The State of Connecticut Retirement Plans & Trust Funds is back in the private equity markets, after a prolonged period of retreat, scandal and litigation. Although no official announcement has been made, both the general partner and limited partner communities are buzzing over the state’s recent decision to hire David Scopelliti as its head of private equity investing. He fills a position that has sat vacant for more than three years, and already has begun selectively looking at new fund commitment opportunities.
“I know David well and think he is terrific,” says William Dawson, a partner with Wellspring Capital Partners, a New York-based buyout firm that cites Connecticut as a limited partner in its new fund. “He has a private equity and banking background, and is a strong addition to the Connecticut team.”

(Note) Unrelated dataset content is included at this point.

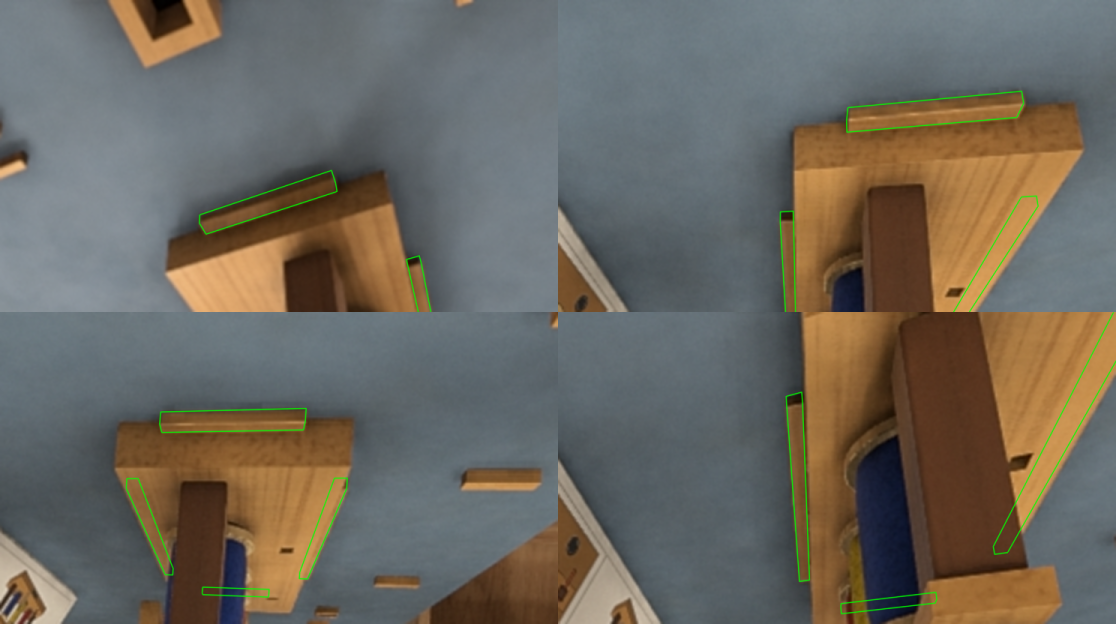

He also is the first principal investment officer charged with the private equity asset class since Michael McDonald left in early 2000. At the time, new Connecticut Treasurer Denise Nappier had imposed an informal moratorium on new private equity investments, stemming from both her general unease over high-risk investments and some troubling private equity scandals related to former Treasurer – and current prison inmate – Paul J. Silvester.
Since then, the $18.5 billion pension system has made few commitments to either new or follow-on funds from either buyout of venture capital firms. In fact, it garnered its greatest amount of industry press by pressuring private equity firm Crossroads Group to distribute certain funds into Connecticut coffers and by going to court to recoup losses related to investments in New York buyout firm Forstmann Little & Co.
“I’ve been working on private equity in my spare time, but it’s great for us to have a full-time resource,” says Susan Sweeney, who was named chief investment officer of the Connecticut pension system last spring. “It was a very competitive process that started 14 months ago… we got over 1,000 resumes.”
Scopelliti most recently served in senior operating positions at both U.S. Business Exchange and Student Transportation of America, before which he was executive director of leveraged lending with CIBC World Markets and a managing director of merchant banking with ING Barings. He says that he’s excited by the new position, and that he has no concerns over Connecticut’s complex reputation within private equity circles. “I’ve had long, exhaustive conversations about the situation here, and am very comfortable,” he says.
Both Scopelliti and Sweeney say that the pension fund’s 11% allocation to private equity will remain, and that it will continue with its policy of not divulging underlying asset data related to its general partnership investments. The system does, however, release GP performance data – including internal rates of return – during its public meetings.
The state of Connecticut is advised by INVESCO on all private equity matters and historically has invested in such firms as Mohr, Davidow Ventures, New Enterprise Associates, Welsh, Carson, Anderson & Stowe and Lexington Partners.